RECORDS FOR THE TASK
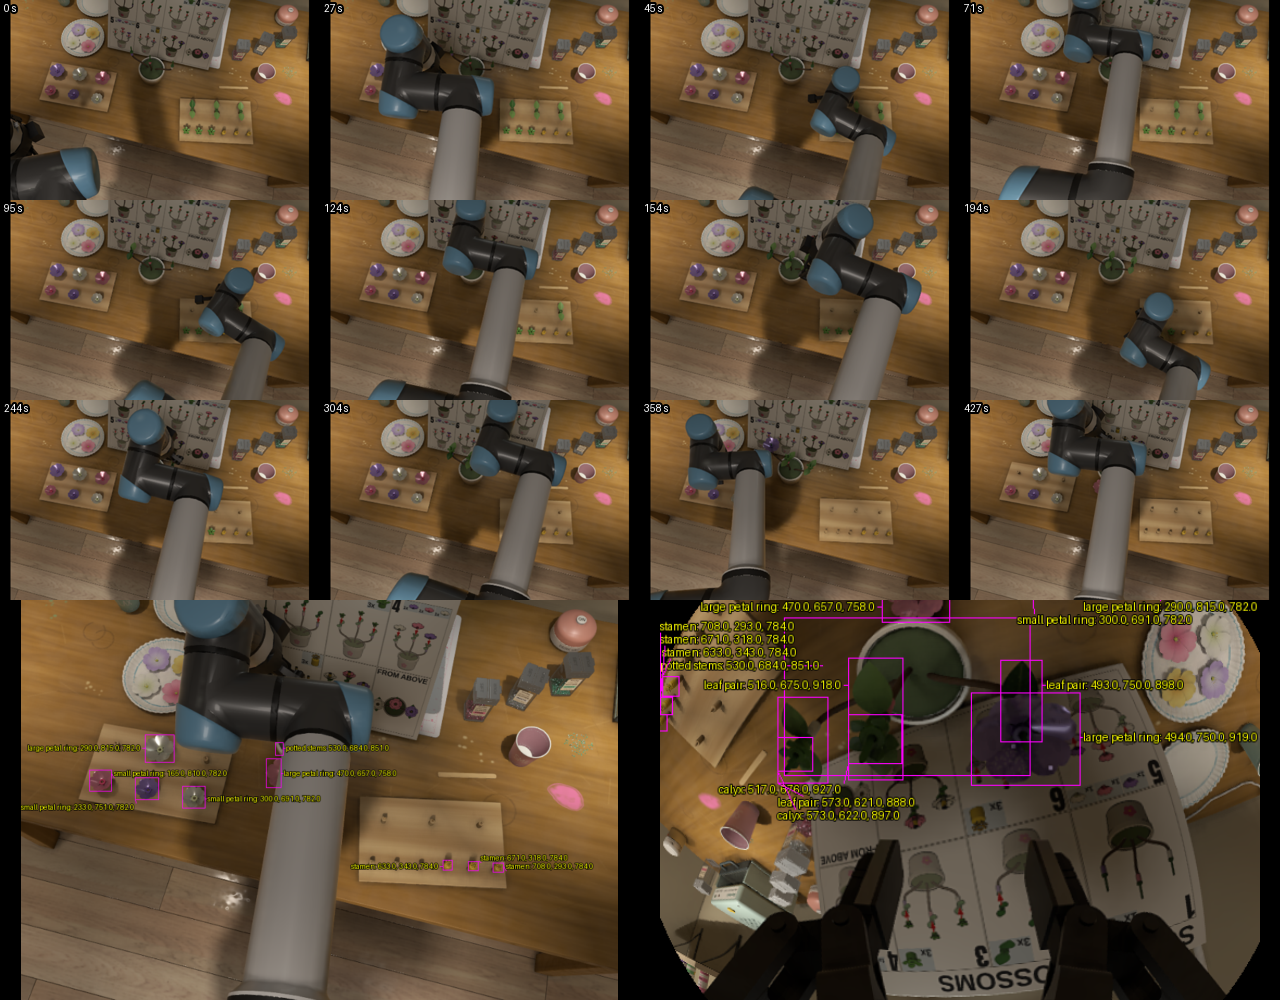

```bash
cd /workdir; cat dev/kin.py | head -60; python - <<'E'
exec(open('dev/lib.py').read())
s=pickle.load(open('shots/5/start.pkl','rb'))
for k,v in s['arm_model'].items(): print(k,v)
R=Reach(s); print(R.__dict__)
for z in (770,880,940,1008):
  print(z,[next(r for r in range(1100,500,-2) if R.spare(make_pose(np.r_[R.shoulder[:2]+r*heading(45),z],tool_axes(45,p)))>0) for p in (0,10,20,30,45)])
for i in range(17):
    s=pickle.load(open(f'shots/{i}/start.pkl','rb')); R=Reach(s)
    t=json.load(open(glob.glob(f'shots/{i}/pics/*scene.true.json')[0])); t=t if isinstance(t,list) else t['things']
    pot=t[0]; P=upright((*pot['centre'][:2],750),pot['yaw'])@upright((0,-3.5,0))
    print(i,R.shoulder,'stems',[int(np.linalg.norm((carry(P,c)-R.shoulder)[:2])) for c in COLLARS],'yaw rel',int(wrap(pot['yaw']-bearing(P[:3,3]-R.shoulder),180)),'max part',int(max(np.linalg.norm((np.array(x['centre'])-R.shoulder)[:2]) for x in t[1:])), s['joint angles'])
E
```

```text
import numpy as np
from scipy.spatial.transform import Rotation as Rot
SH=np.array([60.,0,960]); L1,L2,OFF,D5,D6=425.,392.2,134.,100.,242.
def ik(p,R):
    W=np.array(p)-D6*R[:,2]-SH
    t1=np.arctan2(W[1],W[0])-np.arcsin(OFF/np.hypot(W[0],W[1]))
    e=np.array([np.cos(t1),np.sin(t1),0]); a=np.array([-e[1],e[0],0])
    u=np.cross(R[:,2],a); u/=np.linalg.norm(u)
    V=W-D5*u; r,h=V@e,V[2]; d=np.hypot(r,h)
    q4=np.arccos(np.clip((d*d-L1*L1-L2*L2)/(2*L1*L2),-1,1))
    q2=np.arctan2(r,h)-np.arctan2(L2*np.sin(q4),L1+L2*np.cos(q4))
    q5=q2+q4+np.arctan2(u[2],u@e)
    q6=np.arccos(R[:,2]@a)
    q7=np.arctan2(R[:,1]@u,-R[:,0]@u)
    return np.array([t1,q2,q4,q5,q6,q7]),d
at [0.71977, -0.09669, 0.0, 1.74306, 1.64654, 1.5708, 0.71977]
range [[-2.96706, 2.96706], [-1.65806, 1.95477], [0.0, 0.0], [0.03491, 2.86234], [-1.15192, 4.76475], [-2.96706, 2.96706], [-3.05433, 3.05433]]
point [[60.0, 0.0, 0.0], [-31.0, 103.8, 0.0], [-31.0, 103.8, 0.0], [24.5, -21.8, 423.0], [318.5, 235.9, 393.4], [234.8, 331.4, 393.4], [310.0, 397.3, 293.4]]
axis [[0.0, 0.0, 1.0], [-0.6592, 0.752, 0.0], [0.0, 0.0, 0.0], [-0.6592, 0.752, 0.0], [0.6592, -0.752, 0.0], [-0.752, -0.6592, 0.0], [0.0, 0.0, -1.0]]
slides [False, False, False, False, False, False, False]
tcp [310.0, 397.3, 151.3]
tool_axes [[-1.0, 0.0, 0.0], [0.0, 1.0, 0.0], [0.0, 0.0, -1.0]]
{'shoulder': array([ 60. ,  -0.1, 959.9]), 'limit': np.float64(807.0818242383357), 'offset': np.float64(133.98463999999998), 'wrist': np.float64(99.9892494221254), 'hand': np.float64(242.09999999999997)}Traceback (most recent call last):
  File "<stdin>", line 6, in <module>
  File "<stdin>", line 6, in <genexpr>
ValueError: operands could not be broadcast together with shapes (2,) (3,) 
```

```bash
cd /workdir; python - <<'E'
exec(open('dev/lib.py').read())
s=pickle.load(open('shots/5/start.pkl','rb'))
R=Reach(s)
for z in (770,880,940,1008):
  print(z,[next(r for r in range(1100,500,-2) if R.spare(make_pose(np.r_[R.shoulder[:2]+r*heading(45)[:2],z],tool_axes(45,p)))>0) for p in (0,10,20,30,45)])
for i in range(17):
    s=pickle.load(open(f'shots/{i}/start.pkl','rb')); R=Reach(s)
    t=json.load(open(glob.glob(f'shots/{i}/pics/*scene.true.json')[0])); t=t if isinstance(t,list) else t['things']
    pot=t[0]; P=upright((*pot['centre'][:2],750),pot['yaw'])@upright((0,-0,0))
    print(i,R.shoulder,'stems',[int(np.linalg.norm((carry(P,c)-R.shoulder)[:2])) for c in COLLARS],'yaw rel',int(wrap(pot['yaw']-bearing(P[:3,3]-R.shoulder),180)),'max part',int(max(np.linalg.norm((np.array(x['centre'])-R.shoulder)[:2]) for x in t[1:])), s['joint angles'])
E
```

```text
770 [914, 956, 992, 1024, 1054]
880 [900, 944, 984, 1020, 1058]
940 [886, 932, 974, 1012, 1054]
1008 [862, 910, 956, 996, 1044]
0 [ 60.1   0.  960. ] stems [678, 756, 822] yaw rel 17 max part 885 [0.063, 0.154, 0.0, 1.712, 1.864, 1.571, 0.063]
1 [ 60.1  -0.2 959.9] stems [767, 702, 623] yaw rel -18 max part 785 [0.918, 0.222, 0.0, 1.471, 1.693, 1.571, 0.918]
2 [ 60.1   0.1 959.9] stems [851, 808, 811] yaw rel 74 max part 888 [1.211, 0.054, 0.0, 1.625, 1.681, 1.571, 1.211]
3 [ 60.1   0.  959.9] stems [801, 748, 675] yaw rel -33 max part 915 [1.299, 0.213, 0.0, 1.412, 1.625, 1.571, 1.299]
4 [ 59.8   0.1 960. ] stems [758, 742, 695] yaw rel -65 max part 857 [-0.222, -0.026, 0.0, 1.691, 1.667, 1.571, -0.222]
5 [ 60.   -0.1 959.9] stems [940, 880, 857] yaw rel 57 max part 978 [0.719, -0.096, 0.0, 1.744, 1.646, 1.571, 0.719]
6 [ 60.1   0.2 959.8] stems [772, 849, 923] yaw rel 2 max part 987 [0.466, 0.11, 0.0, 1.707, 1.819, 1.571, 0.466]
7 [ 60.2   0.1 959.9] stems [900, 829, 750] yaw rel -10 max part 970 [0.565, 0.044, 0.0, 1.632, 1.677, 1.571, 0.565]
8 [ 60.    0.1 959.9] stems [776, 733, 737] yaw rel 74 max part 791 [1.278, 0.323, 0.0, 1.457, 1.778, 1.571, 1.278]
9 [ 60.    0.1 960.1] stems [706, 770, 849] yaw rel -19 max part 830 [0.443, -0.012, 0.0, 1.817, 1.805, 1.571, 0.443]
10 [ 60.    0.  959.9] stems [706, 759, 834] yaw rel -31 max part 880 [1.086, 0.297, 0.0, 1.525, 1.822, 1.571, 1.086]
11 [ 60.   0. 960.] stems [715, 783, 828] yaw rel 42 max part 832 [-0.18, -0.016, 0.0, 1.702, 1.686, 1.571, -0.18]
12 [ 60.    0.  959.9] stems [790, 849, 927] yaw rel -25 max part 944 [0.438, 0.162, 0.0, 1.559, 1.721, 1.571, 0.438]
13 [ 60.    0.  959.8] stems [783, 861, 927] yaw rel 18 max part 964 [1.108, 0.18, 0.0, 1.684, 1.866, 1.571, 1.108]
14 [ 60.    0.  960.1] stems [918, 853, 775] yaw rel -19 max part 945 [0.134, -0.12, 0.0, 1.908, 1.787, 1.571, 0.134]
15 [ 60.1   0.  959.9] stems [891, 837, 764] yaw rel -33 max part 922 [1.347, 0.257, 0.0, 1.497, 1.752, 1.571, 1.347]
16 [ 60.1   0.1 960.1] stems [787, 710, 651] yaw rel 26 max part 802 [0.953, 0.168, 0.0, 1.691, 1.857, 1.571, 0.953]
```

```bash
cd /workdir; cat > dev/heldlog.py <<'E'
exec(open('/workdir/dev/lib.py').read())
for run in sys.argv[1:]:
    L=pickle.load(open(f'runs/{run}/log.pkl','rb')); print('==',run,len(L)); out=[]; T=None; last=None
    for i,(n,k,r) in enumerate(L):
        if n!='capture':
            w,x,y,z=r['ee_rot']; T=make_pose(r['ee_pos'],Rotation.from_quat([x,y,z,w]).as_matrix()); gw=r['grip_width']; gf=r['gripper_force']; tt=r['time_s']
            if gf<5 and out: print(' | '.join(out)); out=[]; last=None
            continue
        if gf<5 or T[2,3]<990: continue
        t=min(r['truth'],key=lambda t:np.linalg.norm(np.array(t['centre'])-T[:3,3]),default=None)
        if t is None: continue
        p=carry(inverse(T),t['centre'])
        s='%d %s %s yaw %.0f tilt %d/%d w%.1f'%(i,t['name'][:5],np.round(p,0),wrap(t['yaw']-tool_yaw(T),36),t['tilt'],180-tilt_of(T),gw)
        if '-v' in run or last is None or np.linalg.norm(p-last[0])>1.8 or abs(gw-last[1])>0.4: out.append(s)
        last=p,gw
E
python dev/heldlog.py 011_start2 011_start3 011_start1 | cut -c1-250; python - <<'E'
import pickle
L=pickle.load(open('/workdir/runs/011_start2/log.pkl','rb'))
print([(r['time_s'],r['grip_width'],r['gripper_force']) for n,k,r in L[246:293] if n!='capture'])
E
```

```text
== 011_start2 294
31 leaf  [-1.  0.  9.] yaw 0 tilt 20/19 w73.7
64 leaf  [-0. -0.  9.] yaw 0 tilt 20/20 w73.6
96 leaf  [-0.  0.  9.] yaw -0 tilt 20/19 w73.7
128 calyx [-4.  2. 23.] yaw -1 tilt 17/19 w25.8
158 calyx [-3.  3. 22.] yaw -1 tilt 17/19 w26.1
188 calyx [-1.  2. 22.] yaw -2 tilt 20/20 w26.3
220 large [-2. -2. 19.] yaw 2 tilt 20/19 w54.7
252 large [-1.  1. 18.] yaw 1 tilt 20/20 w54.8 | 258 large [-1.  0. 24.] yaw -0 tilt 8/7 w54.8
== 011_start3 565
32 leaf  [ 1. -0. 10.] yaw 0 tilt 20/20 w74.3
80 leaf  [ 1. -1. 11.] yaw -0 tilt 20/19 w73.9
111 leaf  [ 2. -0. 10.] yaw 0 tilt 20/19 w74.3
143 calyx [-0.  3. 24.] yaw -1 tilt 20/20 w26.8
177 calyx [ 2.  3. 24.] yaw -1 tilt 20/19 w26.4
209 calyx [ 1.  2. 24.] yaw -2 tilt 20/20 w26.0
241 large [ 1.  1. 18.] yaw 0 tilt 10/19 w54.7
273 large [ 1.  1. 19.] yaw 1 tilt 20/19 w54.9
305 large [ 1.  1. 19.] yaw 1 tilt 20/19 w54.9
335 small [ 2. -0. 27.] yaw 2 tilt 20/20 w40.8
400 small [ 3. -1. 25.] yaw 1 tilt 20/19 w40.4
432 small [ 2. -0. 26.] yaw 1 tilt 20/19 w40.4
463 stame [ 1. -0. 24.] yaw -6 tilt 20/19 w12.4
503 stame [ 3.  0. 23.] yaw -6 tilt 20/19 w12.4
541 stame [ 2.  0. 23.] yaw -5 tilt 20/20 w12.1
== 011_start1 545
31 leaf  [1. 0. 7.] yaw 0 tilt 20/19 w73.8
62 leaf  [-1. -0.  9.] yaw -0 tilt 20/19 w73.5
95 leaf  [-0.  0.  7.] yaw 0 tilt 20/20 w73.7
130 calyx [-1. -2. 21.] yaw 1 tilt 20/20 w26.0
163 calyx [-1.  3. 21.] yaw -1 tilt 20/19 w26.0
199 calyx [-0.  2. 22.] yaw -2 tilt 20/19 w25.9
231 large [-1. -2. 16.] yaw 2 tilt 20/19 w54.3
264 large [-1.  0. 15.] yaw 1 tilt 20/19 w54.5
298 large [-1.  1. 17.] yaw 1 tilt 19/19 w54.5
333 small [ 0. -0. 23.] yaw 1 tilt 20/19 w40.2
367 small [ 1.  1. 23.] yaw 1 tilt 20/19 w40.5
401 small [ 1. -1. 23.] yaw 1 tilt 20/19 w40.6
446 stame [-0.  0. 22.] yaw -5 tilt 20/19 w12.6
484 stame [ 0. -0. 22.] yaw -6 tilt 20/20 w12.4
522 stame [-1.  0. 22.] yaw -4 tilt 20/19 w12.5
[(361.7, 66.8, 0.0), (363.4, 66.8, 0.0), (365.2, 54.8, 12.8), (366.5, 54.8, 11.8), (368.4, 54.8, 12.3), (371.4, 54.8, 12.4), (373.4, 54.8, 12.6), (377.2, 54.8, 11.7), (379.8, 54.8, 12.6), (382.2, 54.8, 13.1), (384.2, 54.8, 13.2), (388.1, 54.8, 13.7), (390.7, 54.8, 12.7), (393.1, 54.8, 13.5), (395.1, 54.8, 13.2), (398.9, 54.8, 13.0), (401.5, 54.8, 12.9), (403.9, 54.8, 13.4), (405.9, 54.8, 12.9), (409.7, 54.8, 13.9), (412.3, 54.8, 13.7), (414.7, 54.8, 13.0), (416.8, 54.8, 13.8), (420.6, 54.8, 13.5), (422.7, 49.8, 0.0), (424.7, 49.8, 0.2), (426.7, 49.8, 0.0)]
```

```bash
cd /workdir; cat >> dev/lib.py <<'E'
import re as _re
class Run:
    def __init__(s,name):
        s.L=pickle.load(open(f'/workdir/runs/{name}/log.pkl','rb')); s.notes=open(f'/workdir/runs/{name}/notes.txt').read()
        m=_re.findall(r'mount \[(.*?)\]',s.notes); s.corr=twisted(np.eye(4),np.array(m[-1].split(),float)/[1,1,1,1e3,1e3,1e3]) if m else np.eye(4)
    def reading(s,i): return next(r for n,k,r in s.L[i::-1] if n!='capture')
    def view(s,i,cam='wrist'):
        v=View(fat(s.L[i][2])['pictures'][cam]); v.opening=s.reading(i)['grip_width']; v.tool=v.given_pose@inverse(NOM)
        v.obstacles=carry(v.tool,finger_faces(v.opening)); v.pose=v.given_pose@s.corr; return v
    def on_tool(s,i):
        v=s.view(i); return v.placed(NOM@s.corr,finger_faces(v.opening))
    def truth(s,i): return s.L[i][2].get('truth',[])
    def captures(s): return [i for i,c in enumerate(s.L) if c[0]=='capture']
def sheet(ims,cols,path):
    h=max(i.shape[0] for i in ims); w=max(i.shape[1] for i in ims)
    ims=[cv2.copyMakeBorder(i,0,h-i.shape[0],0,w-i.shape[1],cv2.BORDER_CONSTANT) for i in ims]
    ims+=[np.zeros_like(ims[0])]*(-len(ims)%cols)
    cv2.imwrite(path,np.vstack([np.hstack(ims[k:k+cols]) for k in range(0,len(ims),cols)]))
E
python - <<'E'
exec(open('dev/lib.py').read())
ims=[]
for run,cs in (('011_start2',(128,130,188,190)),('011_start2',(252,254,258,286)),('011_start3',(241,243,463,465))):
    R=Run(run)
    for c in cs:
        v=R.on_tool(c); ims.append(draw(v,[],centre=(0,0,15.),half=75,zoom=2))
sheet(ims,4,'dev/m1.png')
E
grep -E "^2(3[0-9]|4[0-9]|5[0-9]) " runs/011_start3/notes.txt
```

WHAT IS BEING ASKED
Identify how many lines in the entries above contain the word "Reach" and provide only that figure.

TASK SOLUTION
4